Subsequent analyses were performed with the final version consisting of 50 items; this version explained 53.7% of the total variance in the data, with 31.7% of the variance explained by the first factor, 9.2% by Factor 2, 6.9% by Factor 3 and 5.8% by Factor 4. The reliability analysis of the final version of the EAFAAA was tested with Cronbach’s alpha and demonstrated sufficient internal consistency indices (Table 2). The alpha value calculated for the scale as a whole was 0.89. Among the factors, when individually analyzed, coefficients ranged from α = 0.87 for Factor 2 and α = 0.66 for Factor 4 (Table 2). The hypothesis that the scale’s factors are not independent was confirmed, indicating the existence of correlations between factors and correlations between the factors and the scale as a whole (Table 2). The same result was observed when the coefficients of correlation between each of the items and the instrument were analyzed. Correlations ranged from r = 0.13 (item 33 – “Individuals who develop alcoholism have low self-esteem”) to r = 0.70 (item 7 – “Individuals with alcohol use disorders are impolite”). In all cases, correlations were statistically significant (p = 0.01, table 2).

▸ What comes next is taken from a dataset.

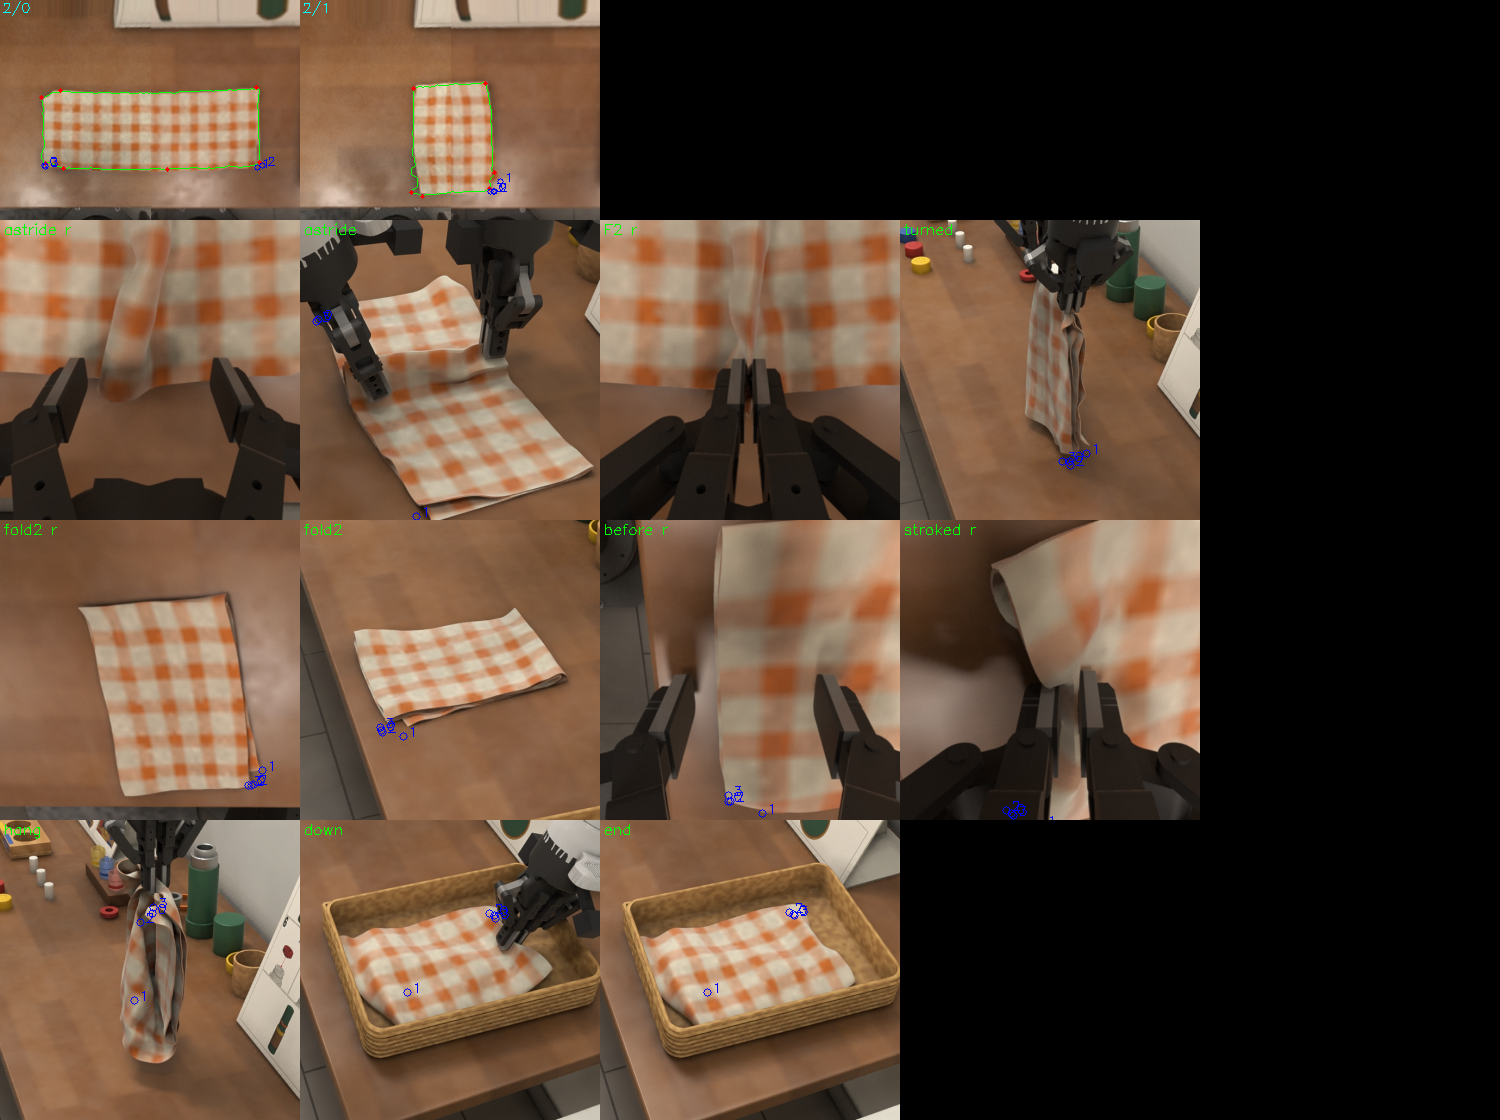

Table 2 Descriptive statistics, internal consistency and correlation coefficients between factors and items of the EAFAAA (50 items) 

Factor Item Mean SD Factor loadings
a Correlation among items
Correlation among the factors and with the full scale
Min Max Min Max 1 2 3 4 EAFAAA
1 16 2.58 0.65 0.40 0.76 0.86 r = .17* r = .58* 1.00 r = .65** r = .06* r = .04NS r = .79**
2 13 2.55 0.79 0.46 0.62 0.87 r = .20* r = .59*   1.00 r = .29NS r = .02NS r = .85**
3 11 3.34 0.64 0.40 0.62 0.75 r = .18* r = .65*     1.00 r = .08* r = .30**
4 10 3.00 0.51 0.42 0.67 0.66 r = .13* r = .49*       1.00 r = .28**
Total 50 2.82 0.42 0.40 0.76 0.89 r = .13* r = .70*         1.00

*Significant correlation p < 0.01;

**Significant correlation p < 0.001; NS: not significant.

After the recomposition of the EAFAAA factors, their operational definitions were revised and compared with the operational definitions of the previous versions9,10, which required some adjustments because the number of factors was reduced from five in the previous version10 to four in the current version. The operational definitions of this version are as follows:

  • Factor 1: Work and interpersonal relationships with patients with alcohol use disorders – This factor is composed of items related to perceptions, opinions, feelings and attitudes regarding providing health care to patients with alcohol use disorders (F101, F105, F109, F113, F121, F125, F137 F141, F146, F150), the relationship with patients who have alcohol use disorders (F129, F142, F144), the abilities or training needed to work with individuals who have alcohol use disorders (F149) and the participant’s perception of their own professional capacity to work with these issues (F117, F148) (Table 1).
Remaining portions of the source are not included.